EAF

Publié le par Catherine Picque

 

Des lunettes d'aviateur, des cadrans plein d'aiguilles en dessous de mon horizon,

je navigue à travers une nuée de sigles… 

Une épreuve sur l'Equateur ou une Force aérienne en Afrique…

Tout se mélange, et me voilà pilote de la RAF en partance pour l'AEF.

Pour aider mon fils dans la préparation de son épreuve anticipée de français, j'irais jusqu'en Antarctique… 

Et du TAF dans les TAAF, il y en a ! Nous voilà embarqués pour les rivages glacés des îles Kerguelen ou Crozet pour observer les manchots… 
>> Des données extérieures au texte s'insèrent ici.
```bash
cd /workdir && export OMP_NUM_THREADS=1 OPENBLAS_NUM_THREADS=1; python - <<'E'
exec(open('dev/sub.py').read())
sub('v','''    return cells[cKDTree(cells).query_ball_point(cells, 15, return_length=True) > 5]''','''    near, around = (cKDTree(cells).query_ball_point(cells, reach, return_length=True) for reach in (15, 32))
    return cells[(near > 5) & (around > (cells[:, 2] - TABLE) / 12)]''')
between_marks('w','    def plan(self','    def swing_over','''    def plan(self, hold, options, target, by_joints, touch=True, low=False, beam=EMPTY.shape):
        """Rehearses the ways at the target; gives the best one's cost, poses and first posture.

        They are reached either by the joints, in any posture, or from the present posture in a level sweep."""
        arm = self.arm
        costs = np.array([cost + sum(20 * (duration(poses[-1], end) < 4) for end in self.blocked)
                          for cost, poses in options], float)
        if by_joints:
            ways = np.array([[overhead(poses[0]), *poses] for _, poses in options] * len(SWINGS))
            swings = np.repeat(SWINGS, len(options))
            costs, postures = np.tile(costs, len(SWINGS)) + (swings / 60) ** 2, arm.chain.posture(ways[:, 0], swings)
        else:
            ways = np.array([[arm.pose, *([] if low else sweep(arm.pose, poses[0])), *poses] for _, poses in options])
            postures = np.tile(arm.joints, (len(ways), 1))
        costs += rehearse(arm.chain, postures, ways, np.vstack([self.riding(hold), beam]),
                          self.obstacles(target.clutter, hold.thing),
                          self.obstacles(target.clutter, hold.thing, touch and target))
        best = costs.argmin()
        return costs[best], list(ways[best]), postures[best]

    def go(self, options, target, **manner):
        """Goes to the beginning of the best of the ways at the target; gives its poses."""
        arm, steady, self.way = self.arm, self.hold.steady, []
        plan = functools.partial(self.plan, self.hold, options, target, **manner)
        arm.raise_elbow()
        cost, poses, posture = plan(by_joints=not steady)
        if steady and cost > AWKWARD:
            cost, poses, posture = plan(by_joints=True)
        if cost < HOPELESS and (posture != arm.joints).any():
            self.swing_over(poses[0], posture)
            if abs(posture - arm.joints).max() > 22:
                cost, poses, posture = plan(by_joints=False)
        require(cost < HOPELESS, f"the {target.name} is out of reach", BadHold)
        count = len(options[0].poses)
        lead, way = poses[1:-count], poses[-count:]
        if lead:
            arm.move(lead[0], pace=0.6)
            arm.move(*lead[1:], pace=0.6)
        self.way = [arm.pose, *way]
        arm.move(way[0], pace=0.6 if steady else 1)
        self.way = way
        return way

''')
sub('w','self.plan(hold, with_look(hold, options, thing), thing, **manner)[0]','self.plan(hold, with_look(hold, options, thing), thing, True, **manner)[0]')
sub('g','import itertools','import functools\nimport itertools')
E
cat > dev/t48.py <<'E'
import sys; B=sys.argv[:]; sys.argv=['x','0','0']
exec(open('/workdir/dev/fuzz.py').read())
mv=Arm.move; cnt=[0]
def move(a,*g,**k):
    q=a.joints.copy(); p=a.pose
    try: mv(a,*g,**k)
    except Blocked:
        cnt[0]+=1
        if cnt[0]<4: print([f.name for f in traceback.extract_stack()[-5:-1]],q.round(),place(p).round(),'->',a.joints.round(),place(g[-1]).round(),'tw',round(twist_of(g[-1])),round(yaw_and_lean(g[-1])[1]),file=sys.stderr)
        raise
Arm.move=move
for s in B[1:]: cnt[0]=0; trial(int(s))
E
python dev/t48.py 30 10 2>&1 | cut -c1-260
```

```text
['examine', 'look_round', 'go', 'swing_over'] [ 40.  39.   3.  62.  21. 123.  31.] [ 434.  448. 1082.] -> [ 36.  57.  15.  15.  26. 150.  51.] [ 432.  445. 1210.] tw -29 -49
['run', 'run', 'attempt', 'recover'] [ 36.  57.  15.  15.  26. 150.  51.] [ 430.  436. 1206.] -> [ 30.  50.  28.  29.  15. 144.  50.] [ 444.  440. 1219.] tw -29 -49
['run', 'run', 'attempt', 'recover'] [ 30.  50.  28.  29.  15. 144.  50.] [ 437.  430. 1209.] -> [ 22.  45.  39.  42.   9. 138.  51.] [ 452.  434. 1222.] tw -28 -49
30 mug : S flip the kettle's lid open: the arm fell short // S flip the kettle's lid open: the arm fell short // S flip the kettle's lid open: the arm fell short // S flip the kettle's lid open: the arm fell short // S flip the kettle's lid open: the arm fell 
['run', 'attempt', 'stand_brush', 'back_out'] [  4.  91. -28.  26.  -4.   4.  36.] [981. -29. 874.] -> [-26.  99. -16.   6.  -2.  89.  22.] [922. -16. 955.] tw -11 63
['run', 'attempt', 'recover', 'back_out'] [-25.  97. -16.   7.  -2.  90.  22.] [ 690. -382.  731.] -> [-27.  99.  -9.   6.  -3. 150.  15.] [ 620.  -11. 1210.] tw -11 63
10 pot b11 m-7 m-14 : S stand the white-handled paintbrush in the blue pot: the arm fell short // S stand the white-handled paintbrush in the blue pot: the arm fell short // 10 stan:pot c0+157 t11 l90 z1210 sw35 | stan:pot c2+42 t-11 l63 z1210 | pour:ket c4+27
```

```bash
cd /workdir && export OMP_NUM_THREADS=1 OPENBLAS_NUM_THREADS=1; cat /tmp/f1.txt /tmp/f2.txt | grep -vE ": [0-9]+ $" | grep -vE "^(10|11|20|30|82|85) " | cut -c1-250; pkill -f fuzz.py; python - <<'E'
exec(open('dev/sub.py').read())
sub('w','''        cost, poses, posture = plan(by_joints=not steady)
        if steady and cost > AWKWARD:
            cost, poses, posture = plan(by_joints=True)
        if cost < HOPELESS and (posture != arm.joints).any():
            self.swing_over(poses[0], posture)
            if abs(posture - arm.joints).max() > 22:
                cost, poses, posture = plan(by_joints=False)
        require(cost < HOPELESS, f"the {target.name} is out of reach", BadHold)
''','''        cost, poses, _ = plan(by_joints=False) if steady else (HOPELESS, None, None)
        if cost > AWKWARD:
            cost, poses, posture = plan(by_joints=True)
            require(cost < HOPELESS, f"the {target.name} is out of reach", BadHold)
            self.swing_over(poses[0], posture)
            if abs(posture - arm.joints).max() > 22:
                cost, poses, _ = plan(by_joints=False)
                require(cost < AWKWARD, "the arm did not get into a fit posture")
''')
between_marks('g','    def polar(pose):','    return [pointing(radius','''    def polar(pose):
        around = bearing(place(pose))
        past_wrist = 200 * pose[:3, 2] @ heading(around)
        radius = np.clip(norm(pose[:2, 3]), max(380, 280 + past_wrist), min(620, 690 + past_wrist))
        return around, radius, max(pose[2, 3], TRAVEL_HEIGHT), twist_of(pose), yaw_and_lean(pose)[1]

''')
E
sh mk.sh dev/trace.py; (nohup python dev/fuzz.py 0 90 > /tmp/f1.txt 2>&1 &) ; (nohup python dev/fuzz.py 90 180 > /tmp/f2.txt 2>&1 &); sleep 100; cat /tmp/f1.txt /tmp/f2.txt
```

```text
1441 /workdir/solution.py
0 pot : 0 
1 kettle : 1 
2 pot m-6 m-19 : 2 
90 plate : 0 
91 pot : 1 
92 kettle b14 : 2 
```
Pour son esprit scientifique, les hyperboles , métaphores, oxymores et hypotyposes sont aussi palpitantes que les missions d'exploration en Terres Australes et Antarctiques Françaises.

Engoncé dans son scepticisme, comme dans une combinaison polaire, il reste insensible à l'humour picaresque d'un Matamore, à la poésie du cageot abandonné de Francis Ponge.

Quelle ironie d'étudier ces mises en abyme du théâtre et de la poésie avec en trame de fond les reflets nacrés de son intelligence magnificente.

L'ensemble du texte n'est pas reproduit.